Les producteurs de grandes cultures utilisent en effet des contrats à terme pour se prémunir contre les variations souvent élevées à court terme des cours agricoles, en fixant plusieurs mois à l’avance les prix de leurs futures récoltes.

« Cela pourrait être très contre-productif d’interdire aux banques d’investir dans les matières agricoles », met en garde Thorsten Polleit, ancien chef économiste Allemagne de Barclays Capital, aujourd’hui chef économiste de la société de commerce de métaux précieux Degussa Goldhandel. « Les entreprises agricoles auraient des difficultés à financer leurs investissements », ce qui ferait encore augmenter les prix, selon M. Polleit.

La recherche scientifique est divisée sur un éventuel lien de cause à effet entre les Bourses agricoles et la hausse des prix alimentaires.

« La plupart des études concluent que les investisseurs ne sont pas à l’origine des mouvements des prix mais qu’ils renforcent la tendance, à la hausse comme à la baisse », dessinée en fonction de l’offre et de la demande, explique Manfred Schöpe, spécialiste du secteur agricole à l’institut IFO de Munich (sud). Et sur le long terme d’autres facteurs influencent les prix agricoles, comme l’accroissement de la population mondiale, des changements d’habitudes alimentaires à grande échelle ou la raréfaction des terres cultivables.

Le ministre allemand du Développement Dirk Niebel a profité de la polémique sur la flambée des cours agricoles pour proposer dernièrement d’interdire la vente du biocarburant E10, au motif que sa production se ferait aux dépens des ressources pour l’alimentation humaine.Mais ce biocarburant est surtout peu apprécié des automobilistes allemands, car ils redoutent qu’il nuise… à leur moteur.

Pendant ce temps, les ONG rappellent qu’elles n’ont eu de cesse de dénoncer le rôle néfaste, selon elles, des biocarburants. Oxfam France dénonce, dans un communiqué, l’impact sur la sécurité alimentaire mondiale des politiques de soutien aux agrocarburants dans les grands pays producteurs de céréales. « En Europe comme aux Etats-Unis, une part croissante de la production agricole est destinée au marché énergétique, via les agrocarburants. 40% du maïs américain est ainsi aujourd’hui destiné à la production d’agrocarburant. Cette politique entraine une  tension de plus en plus forte sur l’offre alimentaire et tire les prix mondiaux des produits alimentaires vers des sommets » estime l’ONG. 

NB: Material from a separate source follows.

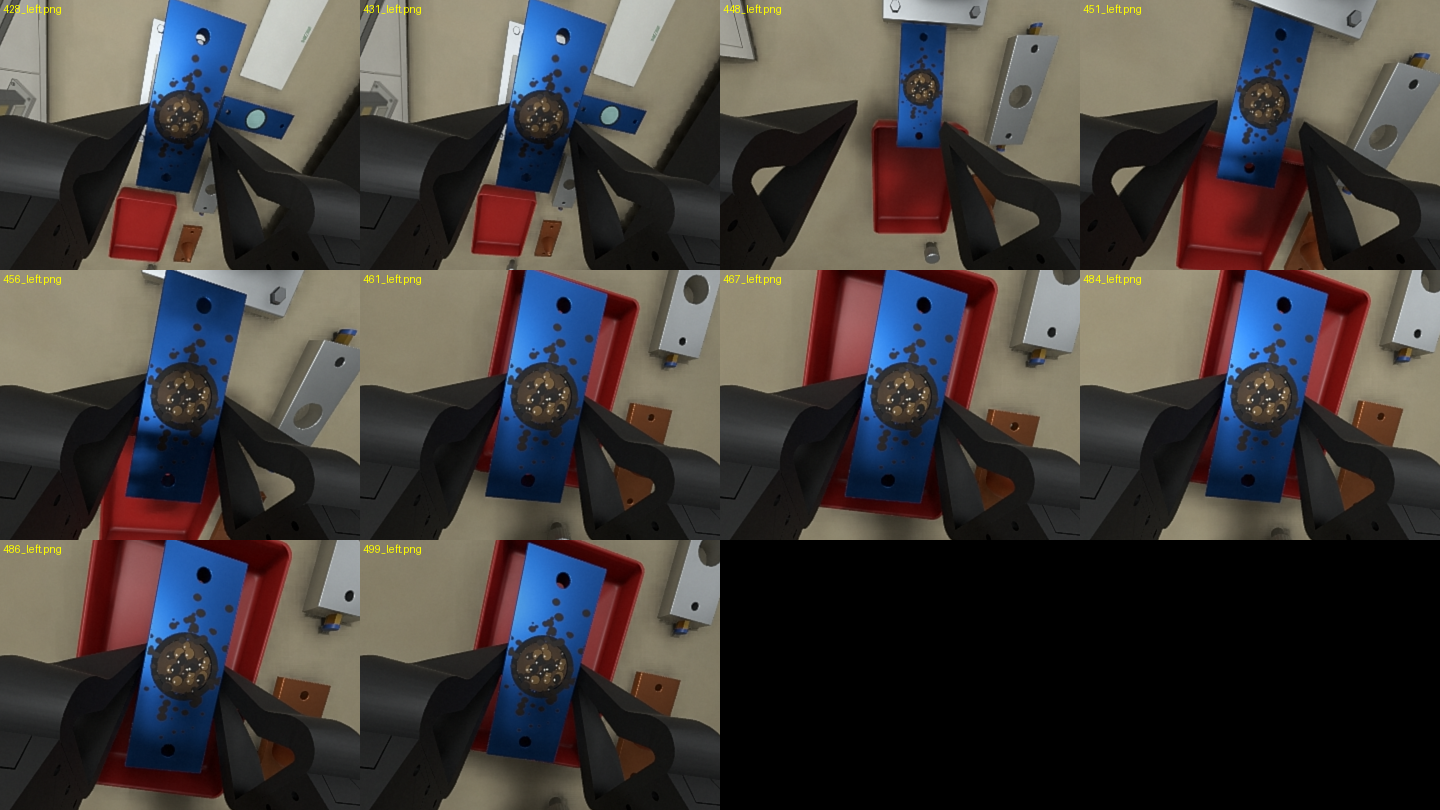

Par Ram Etwareea/Le Temps aout12 + Agences

2 réponses »

  1. 40% de la production de mais détournée au profit de l’automobile aux états unis, c’est beaucoup plus que ne peuvent faire les spéculateurs. Maintenant est-ce que l’augmentation du prix du mais entraine celle des céréales?

  2. Dans les contrats à terme (futures), la standardisation des contrats est très forte et ne laisse pas de place à l’interprétation [ 2 ], le seul paramètre à négocier est le prix. Le dénouement intervient par revente du contrat, et non par livraison physique dans 99 % des cas. 1% des contrats débouchent sur une livraison effective : cela paraît peu, mais c’est normal, si on comprend que le MAT n’est pas un marché physique, mais un marché de couverture d’un opération sur le marché physique (qu’on appelle le « sous-jacent »).La liquidité est assurée par les intervenants et par une chambre de compensation. Les acteurs du marché sont les producteurs (vendeurs), les négociants en matière première (Cargill, Louis Dreyfus, …), les coopératives agricoles, les courtiers, les négociateurs (établissements financiers), les hedgers (professionnels en rapport avec les marchés physiques), les spéculateurs (ou traders) [ 3 ] qui apportent la liquidité indispensable au marché en se portant contrepartie (qui peuvent aussi générer des « bulles » en cas d’excès dans les anticipations, et enfin les arbitragistes.